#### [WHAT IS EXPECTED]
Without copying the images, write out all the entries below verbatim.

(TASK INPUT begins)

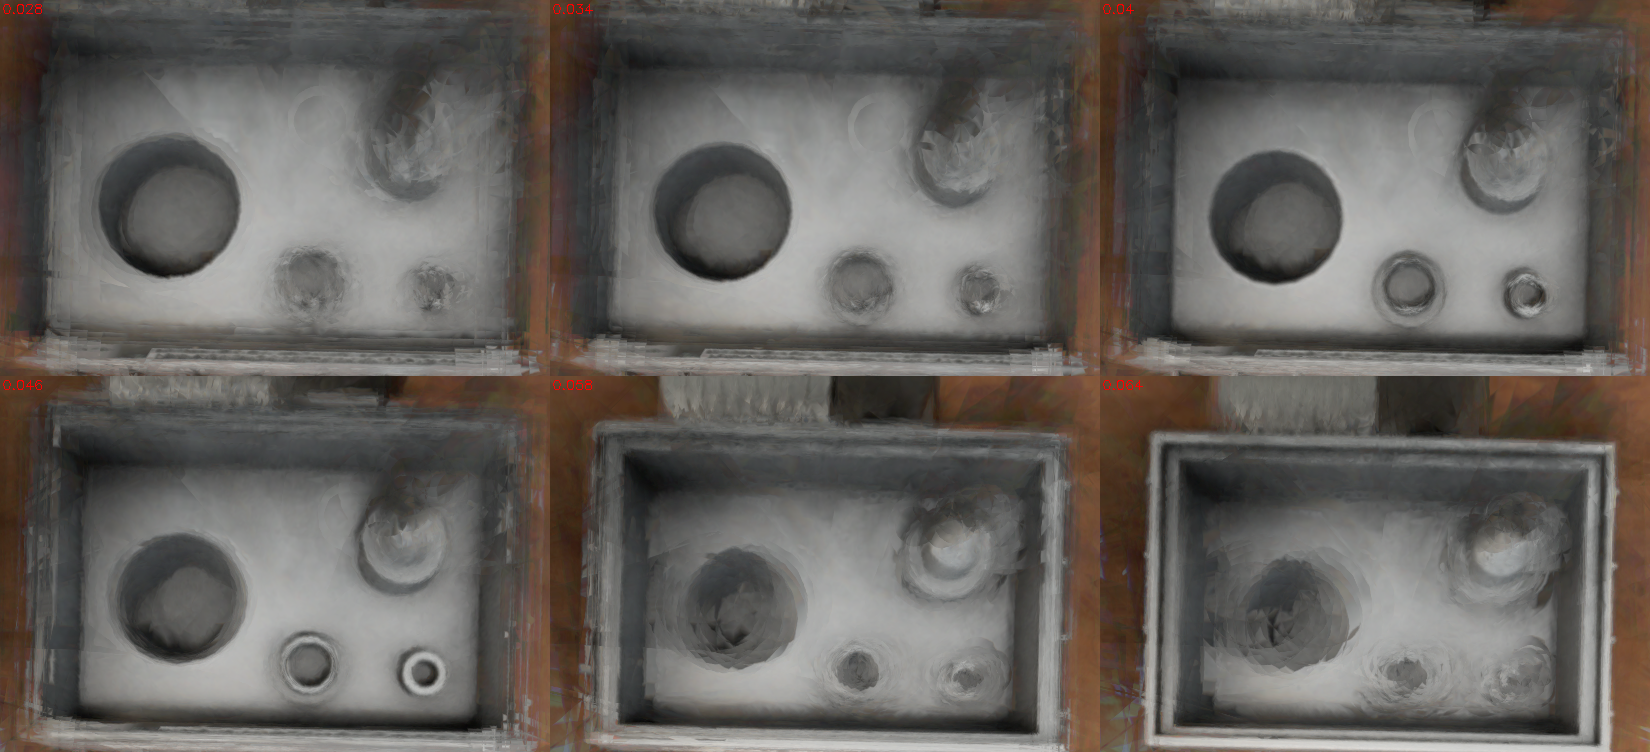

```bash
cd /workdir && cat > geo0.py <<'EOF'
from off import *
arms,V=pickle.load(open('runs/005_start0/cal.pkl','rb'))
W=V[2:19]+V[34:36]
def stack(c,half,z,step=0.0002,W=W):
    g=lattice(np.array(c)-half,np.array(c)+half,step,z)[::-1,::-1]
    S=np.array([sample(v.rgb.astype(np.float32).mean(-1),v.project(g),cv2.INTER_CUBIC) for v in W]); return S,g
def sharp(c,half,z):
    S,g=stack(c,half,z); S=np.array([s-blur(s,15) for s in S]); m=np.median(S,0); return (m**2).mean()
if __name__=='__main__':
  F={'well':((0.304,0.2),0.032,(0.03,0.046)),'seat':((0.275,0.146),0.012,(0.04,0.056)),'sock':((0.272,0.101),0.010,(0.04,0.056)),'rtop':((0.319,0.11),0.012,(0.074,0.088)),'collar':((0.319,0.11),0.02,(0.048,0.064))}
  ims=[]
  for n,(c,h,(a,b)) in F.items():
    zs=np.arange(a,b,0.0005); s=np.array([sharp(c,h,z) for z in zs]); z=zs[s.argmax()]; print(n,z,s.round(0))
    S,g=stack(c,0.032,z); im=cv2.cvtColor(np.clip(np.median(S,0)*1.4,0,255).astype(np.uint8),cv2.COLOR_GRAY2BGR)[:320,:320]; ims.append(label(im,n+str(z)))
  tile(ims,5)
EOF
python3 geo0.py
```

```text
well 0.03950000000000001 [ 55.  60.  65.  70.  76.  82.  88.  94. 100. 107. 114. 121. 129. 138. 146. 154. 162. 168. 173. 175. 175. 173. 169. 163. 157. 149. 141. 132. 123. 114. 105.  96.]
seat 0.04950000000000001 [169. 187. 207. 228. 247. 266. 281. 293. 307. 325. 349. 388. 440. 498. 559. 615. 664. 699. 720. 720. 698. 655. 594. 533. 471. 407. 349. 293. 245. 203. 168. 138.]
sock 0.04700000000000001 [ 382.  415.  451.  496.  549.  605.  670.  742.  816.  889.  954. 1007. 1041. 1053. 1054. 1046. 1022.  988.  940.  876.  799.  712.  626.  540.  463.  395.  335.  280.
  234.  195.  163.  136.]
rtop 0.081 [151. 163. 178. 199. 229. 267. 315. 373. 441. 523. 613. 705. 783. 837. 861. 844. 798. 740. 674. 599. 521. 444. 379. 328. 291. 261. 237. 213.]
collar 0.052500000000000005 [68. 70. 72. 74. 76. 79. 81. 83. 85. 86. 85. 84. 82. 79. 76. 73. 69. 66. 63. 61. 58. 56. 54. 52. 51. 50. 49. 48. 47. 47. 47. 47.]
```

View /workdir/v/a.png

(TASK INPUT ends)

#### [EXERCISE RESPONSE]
```bash
cd /workdir && cat > geo0.py <<'EOF'
from off import *
arms,V=pickle.load(open('runs/005_start0/cal.pkl','rb'))
W=V[2:19]+V[34:36]
def stack(c,half,z,step=0.0002,W=W):
    g=lattice(np.array(c)-half,np.array(c)+half,step,z)[::-1,::-1]
    S=np.array([sample(v.rgb.astype(np.float32).mean(-1),v.project(g),cv2.INTER_CUBIC) for v in W]); return S,g
def sharp(c,half,z):
    S,g=stack(c,half,z); S=np.array([s-blur(s,15) for s in S]); m=np.median(S,0); return (m**2).mean()
if __name__=='__main__':
  F={'well':((0.304,0.2),0.032,(0.03,0.046)),'seat':((0.275,0.146),0.012,(0.04,0.056)),'sock':((0.272,0.101),0.010,(0.04,0.056)),'rtop':((0.319,0.11),0.012,(0.074,0.088)),'collar':((0.319,0.11),0.02,(0.048,0.064))}
  ims=[]
  for n,(c,h,(a,b)) in F.items():
    zs=np.arange(a,b,0.0005); s=np.array([sharp(c,h,z) for z in zs]); z=zs[s.argmax()]; print(n,z,s.round(0))
    S,g=stack(c,0.032,z); im=cv2.cvtColor(np.clip(np.median(S,0)*1.4,0,255).astype(np.uint8),cv2.COLOR_GRAY2BGR)[:320,:320]; ims.append(label(im,n+str(z)))
  tile(ims,5)
EOF
python3 geo0.py
```

```text
well 0.03950000000000001 [ 55.  60.  65.  70.  76.  82.  88.  94. 100. 107. 114. 121. 129. 138. 146. 154. 162. 168. 173. 175. 175. 173. 169. 163. 157. 149. 141. 132. 123. 114. 105.  96.]
seat 0.04950000000000001 [169. 187. 207. 228. 247. 266. 281. 293. 307. 325. 349. 388. 440. 498. 559. 615. 664. 699. 720. 720. 698. 655. 594. 533. 471. 407. 349. 293. 245. 203. 168. 138.]
sock 0.04700000000000001 [ 382.  415.  451.  496.  549.  605.  670.  742.  816.  889.  954. 1007. 1041. 1053. 1054. 1046. 1022.  988.  940.  876.  799.  712.  626.  540.  463.  395.  335.  280.
  234.  195.  163.  136.]
rtop 0.081 [151. 163. 178. 199. 229. 267. 315. 373. 441. 523. 613. 705. 783. 837. 861. 844. 798. 740. 674. 599. 521. 444. 379. 328. 291. 261. 237. 213.]
collar 0.052500000000000005 [68. 70. 72. 74. 76. 79. 81. 83. 85. 86. 85. 84. 82. 79. 76. 73. 69. 66. 63. 61. 58. 56. 54. 52. 51. 50. 49. 48. 47. 47. 47. 47.]
```

View /workdir/v/a.png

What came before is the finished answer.